Changing the GM’s agenda or principles is one of the biggest changes you can make to the game. Changing these areas will likely require changes throughout the rest of the game, plus playtesting to nail it all down.
Many--indeed, nearly all--of the "change the rules to better suit" examples you could come up with are going to fall under what that first paragraph describes. Few of the mechanics that are binding on the GM are really going to be that offensive...unless you're genuinely committed to the need to just outright lie to your players about the world or the like.
E.g., I cannot fathom a reason why a GM would ever
want to disobey the instruction to give an interesting and useful piece of information as a result of a 10+ Spout Lore roll, aka the DW equivalent of a Knowledge check. The whole
point of a character getting a high result on a Knowledge check is that they will get information that is useful to them. To disobey that instruction
is, in any non-contrived case, going to mean you're deceiving them simply because you
want to deceive them. Much the same applies to Discern Realities (equivalent of Perception); the questions are restricted in part so that the GM isn't getting instantly asked the deep fundamental secrets, and separately, the player's actual actions and descriptions shape the kinds of answers they get. There is, for example, an NPC my party has met and knows reasonably well, which they don't know is actually a black dragon in disguise. They have heard
many suspicious things about the fake identity the dragon hides behind, but they have never put two and two together yet. I haven't
lied to them at any point; I have very rarely even needed a lie of omission, which is acceptable (albeit maybe skirting the boundaries) per the rules.
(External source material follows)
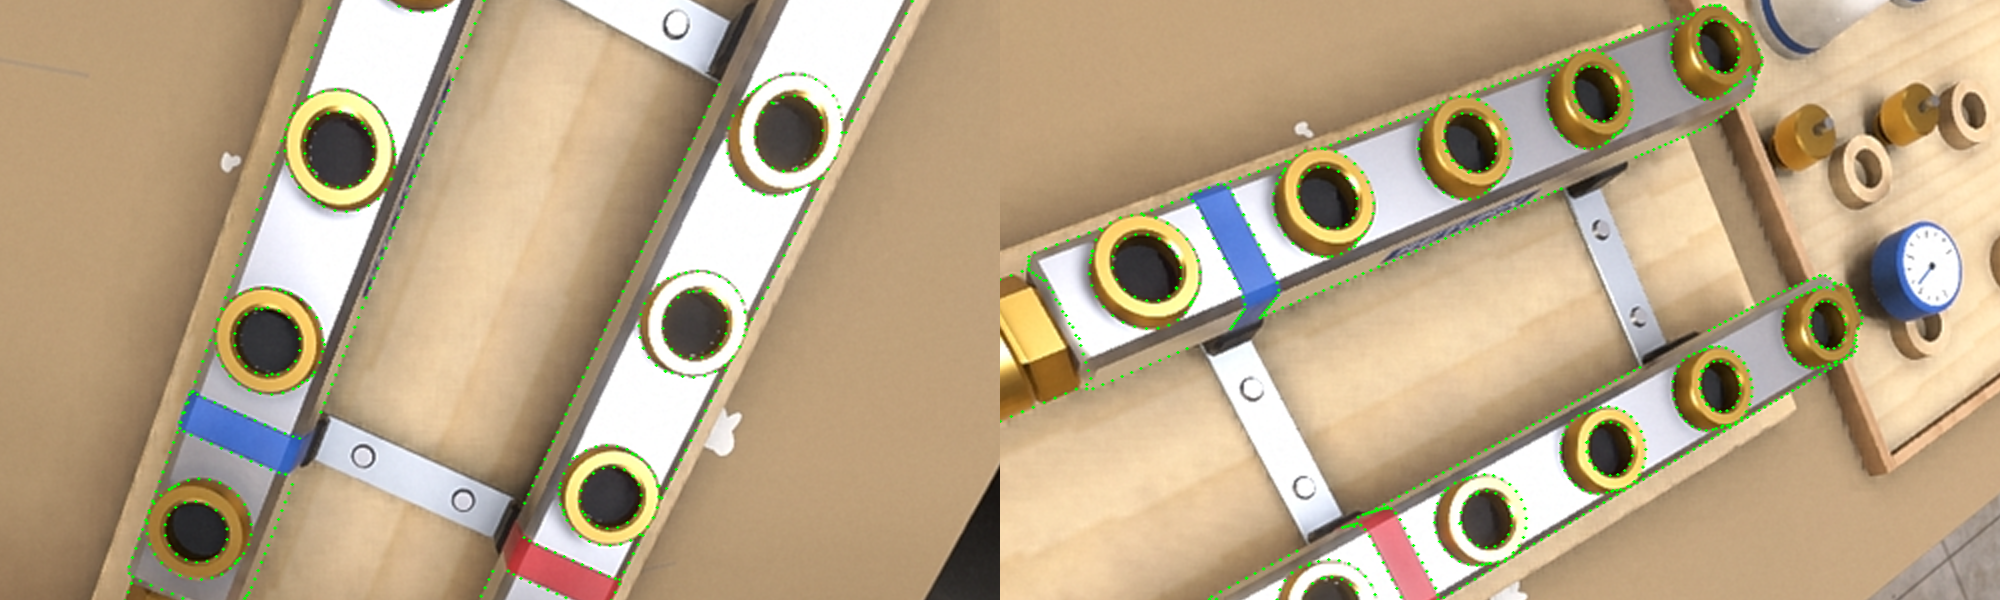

So...in one sense, the rules don't just allow, they explicitly
instruct you to create rules. All the time, even! Monster moves, location moves, general moves, class moves, the works. But in another sense, they explain why the game's structure is what it is. That ripping out something as important as any of the Principles or (especially) the Agendas would mean you were, functionally,
designing your own new PbtA game, with all of the effort that such a thing entails. Some discussion is given of which Principles are utterly essential to the function of DW (more or less, "these are what facilitate PbtA play; break these and the game probably won't work anymore, or will run aground
a LOT"), which are essential to the setting-concept its creators intended (and thus very signfiicant to the
feel of the game, but not to whether it will
function per se), and which are important primarily because they're best-practices (such as "Draw Maps, Leave Blanks"). Finally, they also list one commonly-added additional principle ("Test their Bonds"), to show that the list needn't be only
shortened, it's possible to add others.
If you
really care enough, I can go over some of the "house rules" I've applied to DW. None of them change
that much, but they are part of making an Arabian Nights-themed experience rather than the particular kinda-gritty, kinda-mercenary flavor the original creators were aiming for.